Part 1 - Initial Setup

Motivations

To keep short, doing this makes you end up with cleaner code, faster compilaton time, more memory available for you to use as you want and less buggy-prone code. Here's a complete list:

Have only the code needed on your application. I'll talk more about this on the next chapters and how this is critical for faster, lighter and optimized applications.
The more you understand about the low-level register set-clear process, the better you can debug and understand what is happening under the hood.
Be closer to the design aspects of the microcontroller, where you grasp why design choises were made and how it influences hardware performance.
If you're cost constrained, you can select a smaller flash size and have even more space for application data than selecting a bigger one and storing lots of unnused compiled library code.
Simply because it's fun! You can say to your friends that you now live between sanity border when programming.

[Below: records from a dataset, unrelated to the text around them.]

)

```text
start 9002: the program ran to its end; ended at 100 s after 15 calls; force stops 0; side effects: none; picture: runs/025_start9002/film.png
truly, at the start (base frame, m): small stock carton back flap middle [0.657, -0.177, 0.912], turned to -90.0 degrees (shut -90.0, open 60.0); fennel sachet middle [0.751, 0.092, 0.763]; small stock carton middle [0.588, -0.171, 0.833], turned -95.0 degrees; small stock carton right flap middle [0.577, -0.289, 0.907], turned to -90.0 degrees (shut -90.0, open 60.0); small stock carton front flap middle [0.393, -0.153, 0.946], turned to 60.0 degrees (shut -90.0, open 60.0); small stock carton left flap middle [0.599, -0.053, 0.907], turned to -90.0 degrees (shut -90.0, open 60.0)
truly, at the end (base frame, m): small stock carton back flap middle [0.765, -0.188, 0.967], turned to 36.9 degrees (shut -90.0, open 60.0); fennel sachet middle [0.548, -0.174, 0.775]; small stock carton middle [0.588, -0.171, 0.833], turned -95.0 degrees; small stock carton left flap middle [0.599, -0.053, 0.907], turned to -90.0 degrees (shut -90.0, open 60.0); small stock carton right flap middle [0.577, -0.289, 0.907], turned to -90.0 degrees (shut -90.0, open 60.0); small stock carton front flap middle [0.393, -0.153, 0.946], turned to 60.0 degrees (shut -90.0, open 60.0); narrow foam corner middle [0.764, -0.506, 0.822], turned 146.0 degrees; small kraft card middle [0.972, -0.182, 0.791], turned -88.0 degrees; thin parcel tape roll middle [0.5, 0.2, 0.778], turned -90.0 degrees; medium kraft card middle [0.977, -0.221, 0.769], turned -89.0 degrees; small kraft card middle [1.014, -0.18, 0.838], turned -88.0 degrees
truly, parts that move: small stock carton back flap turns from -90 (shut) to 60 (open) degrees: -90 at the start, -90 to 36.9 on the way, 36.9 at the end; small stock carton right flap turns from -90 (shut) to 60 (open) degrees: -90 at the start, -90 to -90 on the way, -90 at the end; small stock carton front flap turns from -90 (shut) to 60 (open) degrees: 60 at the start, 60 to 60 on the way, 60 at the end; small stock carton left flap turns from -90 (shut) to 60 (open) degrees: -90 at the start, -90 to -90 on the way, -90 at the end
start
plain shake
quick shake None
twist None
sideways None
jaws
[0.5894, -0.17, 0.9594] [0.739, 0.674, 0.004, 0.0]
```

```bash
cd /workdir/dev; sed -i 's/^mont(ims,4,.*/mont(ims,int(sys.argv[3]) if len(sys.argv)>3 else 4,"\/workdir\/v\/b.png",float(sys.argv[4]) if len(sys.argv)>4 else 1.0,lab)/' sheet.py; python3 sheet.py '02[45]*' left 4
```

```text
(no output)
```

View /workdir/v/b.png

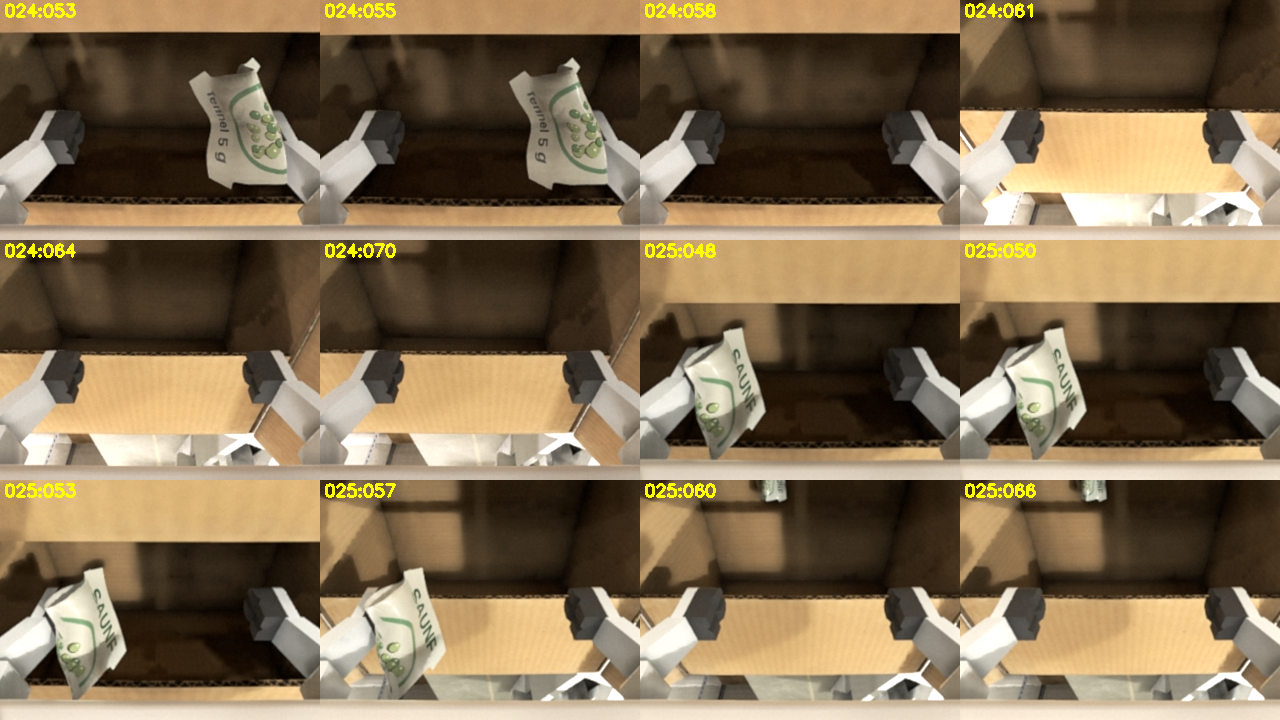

As mentioned on book Bare-Metal Embedded C Programming^[1]:

Bare-metal programming is all about working directly with the registers in the microcontroller without going through a library [...]. This approach enables us to optimize our firmware for speed and efficiency, which are two very important parameters in embedded systems where resources are limited.

- Israel Gbati^[1]

There are multiple layers companies like ST make available for progammers that need to develop a Microcontroller application. This is done so that developers with multiple experience levels can program to the target, which makes the microcontrollers more "accessible". Of course, that comes with a cost.

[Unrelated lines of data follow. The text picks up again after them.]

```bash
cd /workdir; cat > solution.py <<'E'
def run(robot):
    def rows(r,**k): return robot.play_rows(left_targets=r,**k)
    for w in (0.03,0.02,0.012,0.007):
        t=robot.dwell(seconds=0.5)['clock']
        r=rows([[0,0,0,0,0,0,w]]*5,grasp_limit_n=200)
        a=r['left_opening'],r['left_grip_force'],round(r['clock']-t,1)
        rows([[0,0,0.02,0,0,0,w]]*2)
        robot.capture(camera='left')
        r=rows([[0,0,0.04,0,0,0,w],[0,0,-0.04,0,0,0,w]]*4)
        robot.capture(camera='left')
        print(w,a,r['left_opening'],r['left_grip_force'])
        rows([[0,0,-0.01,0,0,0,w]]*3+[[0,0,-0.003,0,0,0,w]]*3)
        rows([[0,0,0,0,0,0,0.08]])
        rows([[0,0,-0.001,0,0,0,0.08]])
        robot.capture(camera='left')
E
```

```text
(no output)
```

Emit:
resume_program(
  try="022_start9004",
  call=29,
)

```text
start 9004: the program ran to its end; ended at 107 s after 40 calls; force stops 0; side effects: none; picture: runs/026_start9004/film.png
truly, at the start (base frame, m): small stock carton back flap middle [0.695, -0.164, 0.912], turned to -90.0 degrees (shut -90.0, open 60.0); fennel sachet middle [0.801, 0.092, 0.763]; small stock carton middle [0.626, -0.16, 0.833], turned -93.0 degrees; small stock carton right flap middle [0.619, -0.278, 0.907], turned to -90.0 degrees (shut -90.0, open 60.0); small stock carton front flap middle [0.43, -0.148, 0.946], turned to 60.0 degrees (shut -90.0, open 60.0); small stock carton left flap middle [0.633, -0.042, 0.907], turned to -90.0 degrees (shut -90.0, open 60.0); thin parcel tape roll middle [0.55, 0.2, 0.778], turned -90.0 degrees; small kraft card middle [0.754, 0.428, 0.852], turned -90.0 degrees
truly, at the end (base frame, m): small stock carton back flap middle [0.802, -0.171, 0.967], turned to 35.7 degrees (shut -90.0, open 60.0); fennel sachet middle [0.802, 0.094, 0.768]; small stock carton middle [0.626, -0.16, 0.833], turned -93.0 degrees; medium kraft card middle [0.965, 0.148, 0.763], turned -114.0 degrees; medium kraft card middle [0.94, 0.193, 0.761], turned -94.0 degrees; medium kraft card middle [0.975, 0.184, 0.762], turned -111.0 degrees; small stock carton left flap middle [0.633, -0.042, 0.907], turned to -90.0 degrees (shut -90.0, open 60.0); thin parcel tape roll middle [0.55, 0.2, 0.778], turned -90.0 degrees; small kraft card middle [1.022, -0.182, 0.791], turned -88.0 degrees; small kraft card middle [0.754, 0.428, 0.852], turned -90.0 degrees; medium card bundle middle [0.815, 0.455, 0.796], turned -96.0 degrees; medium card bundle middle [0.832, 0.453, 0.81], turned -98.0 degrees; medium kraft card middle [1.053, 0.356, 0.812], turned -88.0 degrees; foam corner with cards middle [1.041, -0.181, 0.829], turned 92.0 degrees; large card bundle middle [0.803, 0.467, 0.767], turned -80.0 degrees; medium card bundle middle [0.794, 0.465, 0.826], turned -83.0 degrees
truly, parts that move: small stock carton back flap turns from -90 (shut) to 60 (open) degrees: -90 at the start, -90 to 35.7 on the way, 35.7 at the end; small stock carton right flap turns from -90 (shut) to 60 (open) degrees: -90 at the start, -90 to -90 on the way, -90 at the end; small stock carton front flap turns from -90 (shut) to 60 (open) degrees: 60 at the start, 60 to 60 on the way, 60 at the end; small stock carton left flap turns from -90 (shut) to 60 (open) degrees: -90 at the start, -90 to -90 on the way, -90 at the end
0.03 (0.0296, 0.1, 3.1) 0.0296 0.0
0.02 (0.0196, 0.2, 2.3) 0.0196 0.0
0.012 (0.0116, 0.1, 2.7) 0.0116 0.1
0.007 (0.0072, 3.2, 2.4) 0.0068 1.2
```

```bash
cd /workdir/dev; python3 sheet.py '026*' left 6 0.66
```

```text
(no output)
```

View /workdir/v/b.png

The table below showcases the different levels available and their main characteristics:

Layer	Complexity Level	Optimization Level	Suitable for
MAINSTREAM FRAMEWORKS (ex ARDUINO)	Easiest	Lowest	Suitable for Students, Hobbists, Quick Prototyping
HARDWARE ABSTRACTION LAYER (HAL)	Easy	Average	Firmware Developers (Beginners), Highly Verbose
LOW LEVEL LAYER (LL)	Average	Good	Used for a mix of portability and optimizaiton. More advanced controlls.
BARE-METAL C	Hard	Great	Granular controll and memory optimized. Used on final product lines.
ASSEMBLY	Hardest	Great, but dangerous	Not very used since it is extremely time-consuming to implement and have limited portability

Requirements

The below list is a what I consider a must. It's important to state that learning Bare-metal C using a micrcontroller can be a plesant experience or just hell depending on the tools you have.

the nucelo-wb55 development board — *The NUCLEO Board used to develop the driver*

An IDE that have an interface for exploring memory, and tools to help debug microcontrollers. ST themselves have an IDE that's called STMCubeIDE. Since most developers have one that they already code, CLion, which is free at the of this writting and will be the tool used, or even Visual Studio Code can be used with some extensions. If you're in doubt, pick STMCubeIDE which is the safest option.
An NUCLEO or DISCOVERY ST board. Tutorials often follow one, so I'll use theNUCLEO-WB55RG. You can pick whatever, as long an STM32 microcontroller is present, and includes the ST-Link debug interface embedded accessible via USB.
FInaly, the reference manual of your microcontroller. This is the most important guide that you'll need to sucessfully develop the driver. You can find the manual on the ST website by searching the documentation of the microcontroller you have. Normally, it has the code RM-XXXXX. For this tutorial, since we're using the NUCLEO WB55 board, the reference manual is the RM-0434.^[2]

How to navigate inside the Reference Manual

Since the Reference Manual is the most important document you'll use, it's important to know how to navigate through it.

Take a first look on the table of contents. There, you'll find the first headers pointing to overall details (which include the memory map), and then each section will be a peripheral, or a main feature of the microcontroller. Each one of this sections will guide you with the relevant details, register names, their actions, and if they are read/write. The most important section is the register map for each of the features.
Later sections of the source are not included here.